Forse ho iniziato con il titolo sbagliato. Il fatto che in Cina i problemi vengano risolti è una pura metafora. I problemi si risolvono per lo più da sé, complice il tempo e la pazienza degli astanti.
Università di Pechino, dormitorio studenti internazionali: per una lampadina bruciata si viene fatti spostare in un’altra stanza, per un rubinetto rotto in bagno, invece di chiamare prontamente un idraulico per ripararlo, si staccano le tubature dell’acqua. E tutto in pieno giorno, mica la notte quando magari non trovi l’idraulico o l’elettricista che te lo sistema.
Semplicemente non c’è l’abitudine a prendere i problemi di petto e affrontarli. E con ciò non si riesce nemmeno ad archiviarli una volta sistemati, perché molte cose rimangono sospese incredibilmente a lungo e si accavallano con problematiche nuove, che fidatevi non vengono mai a mancare.
I problemi in dormitorio vengono gestiti allo stesso modo, che siano studenti internazionali o cinesi a viverci (lo dico per esperienza avendo vissuto anche con questi ultimi): con l’unica differenza che loro di solito manco fanno presente il problema, contando appunto che le cose si mettano a posto da sé.
A fine febbraio ci hanno fatto trasferire in un nuovo dormitorio, dove i lavori di ristrutturazione non sono però ancora stati ultimati e dove quasi quotidianamente salta qualcosa per la scarsa qualità delle riparazioni fatte.
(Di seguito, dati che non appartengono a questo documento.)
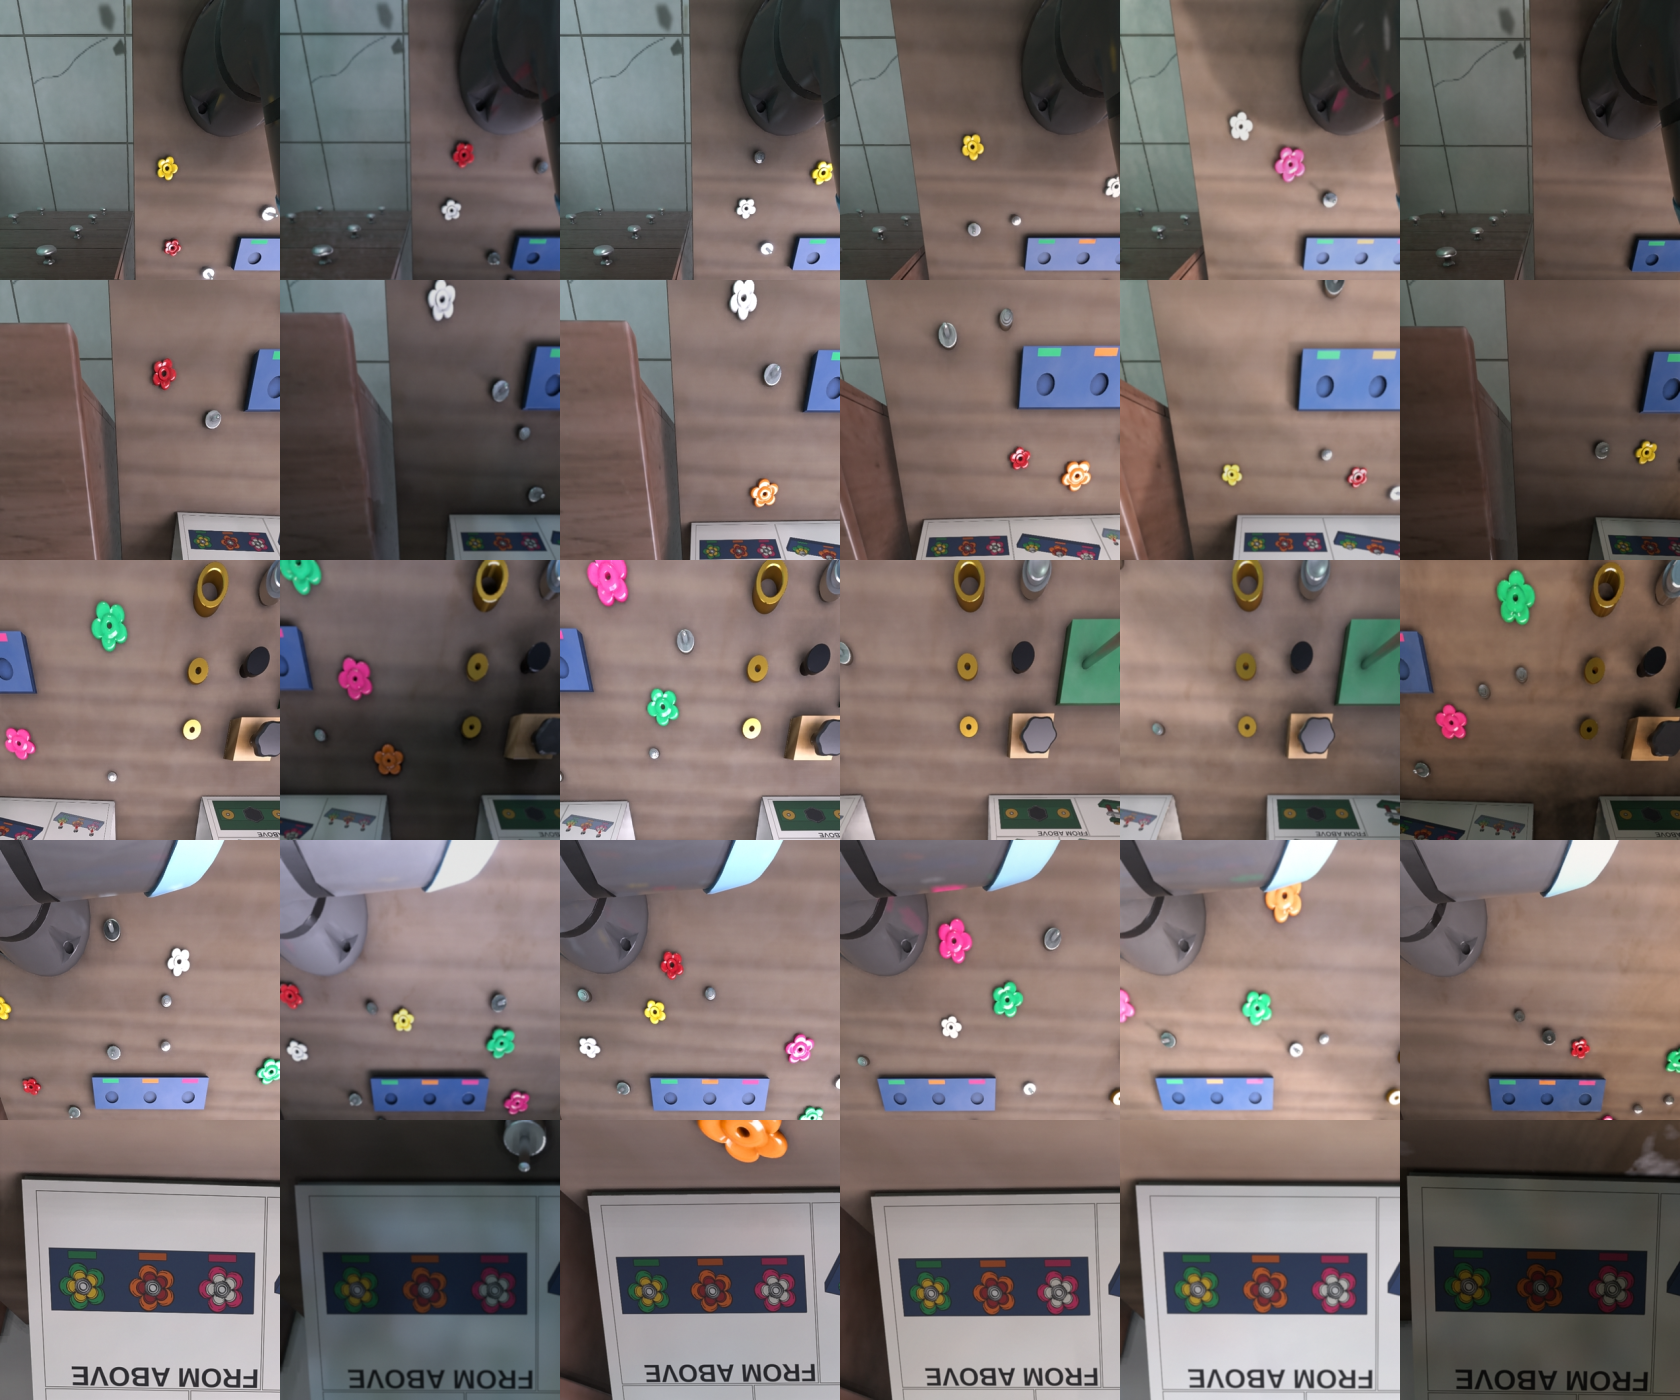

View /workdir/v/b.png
Ormai da un mese ha iniziato a fare un caldo infernale e nelle camere sono a lungo mancati i condizionatori. Peggio, non c’era manco l’ombra che si iniziasse presto a montarli. Dopo ripetute lamentele, lo scorso weekend sono arrivate finalmente decine di operai a intasare i corridoi di climatizzatori, mettendosi diligentemente all’opera fin dalle prime ore del mattino (benedetti loro alle 6.30 a trapanare…).
Prima che i brav’uomini si decidessero a concedere anche a me e alla mia coinquilina il lusso di un condizionatore, abbiamo dovuto assistere ad un ripetuto siparietto di persone che più e più volte sono venute ad osservare la “situazione” della nostra camera. Tutto per discutere di ovvietà, come il fatto che il condizionatore in questione non si poteva montare dal lato della presa di corrente, perché oltre quella parete si trova l’ascensore (ancora meravigliosamente in fase di costruzione) e dove non c’è posto per far stare anche il clima. Dopo essersi consultata a fondo con queste profonde osservazioni, la folla si ritira menzionando che la cosa andrà discussa da un superiore e poi si vedrà. Sarà lui a decidere.

A riprova che in Cina i problemi rimbalzano sulle spalle dei più, per finire con il loro peso su quelle dei pochi che hanno effettivamente il potere (o dovere) di decidere. E’ principalmente questo a determinare la loro posizione e a garantir loro una carica più alta all’interno della società: la facoltà di prendere decisioni.
Il condizionatore in questione un paio di giorni dopo è stato effettivamente montato, anche se per dirla tutta in realtà non funziona. Infatti stiamo ancora aspettando che sistemino il tubo esterno (fuori dalla finestra) montandoci l’impianto ventola e colleghino il cavo interno (che penzola sotto) alla dovuta presa di corrente, che invece si trova appunto dalla parte opposta della stanza. Ma questa è solo un’altra storia di ordinaria organizzazione cinese.
Il punto con il risolvere questioni in Cina si incentra tutto sul prendere decisioni: la responsabilità di determinate scelte non vuole essere assunta, si tende a consultarsi sempre e comunque, e ad attribuire eventuali risultati fallimentari a terzi per evitare di perderci la faccia.
Infine un disclaimer: se letto con poca empatia questo breve sunto potrà sembrar voler giudicare facendo di tutte le erbe un fascio, ma così non è. Tuttavia va tenuto conto che ogni cultura ha le sue radici in pilastri talvolta inestricabili: la “faccia” è uno di questi in Cina. Si agisce nel tentativo di mostrare una buona immagine di se stessi agli occhi degli altri e nel rispetto di quella altrui. Per un cinese perdere la faccia in seguito ad una decisione fallimentare costituisce una grave mancanza. Questo modo di agire, quindi la rinuncia per quanto possibile ad assumersi responsabilità, altro non è che un modo per tutelare la propria credibilità agli occhi altrui.